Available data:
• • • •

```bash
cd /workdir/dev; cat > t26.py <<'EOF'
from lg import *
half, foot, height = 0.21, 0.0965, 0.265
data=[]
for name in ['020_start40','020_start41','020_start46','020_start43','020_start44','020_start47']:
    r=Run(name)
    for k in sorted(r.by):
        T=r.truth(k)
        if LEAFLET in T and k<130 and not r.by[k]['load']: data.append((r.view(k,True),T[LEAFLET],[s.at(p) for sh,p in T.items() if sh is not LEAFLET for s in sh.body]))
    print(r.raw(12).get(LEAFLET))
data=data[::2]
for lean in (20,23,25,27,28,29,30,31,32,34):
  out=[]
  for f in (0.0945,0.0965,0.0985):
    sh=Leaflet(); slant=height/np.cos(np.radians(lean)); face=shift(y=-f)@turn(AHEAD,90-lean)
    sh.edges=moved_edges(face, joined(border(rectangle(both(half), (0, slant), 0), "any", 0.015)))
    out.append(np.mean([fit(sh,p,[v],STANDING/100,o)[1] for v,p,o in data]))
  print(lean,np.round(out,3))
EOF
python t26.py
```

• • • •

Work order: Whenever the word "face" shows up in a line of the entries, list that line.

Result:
    sh=Leaflet(); slant=height/np.cos(np.radians(lean)); face=shift(y=-f)@turn(AHEAD,90-lean)
    sh.edges=moved_edges(face, joined(border(rectangle(both(half), (0, slant), 0), "any", 0.015)))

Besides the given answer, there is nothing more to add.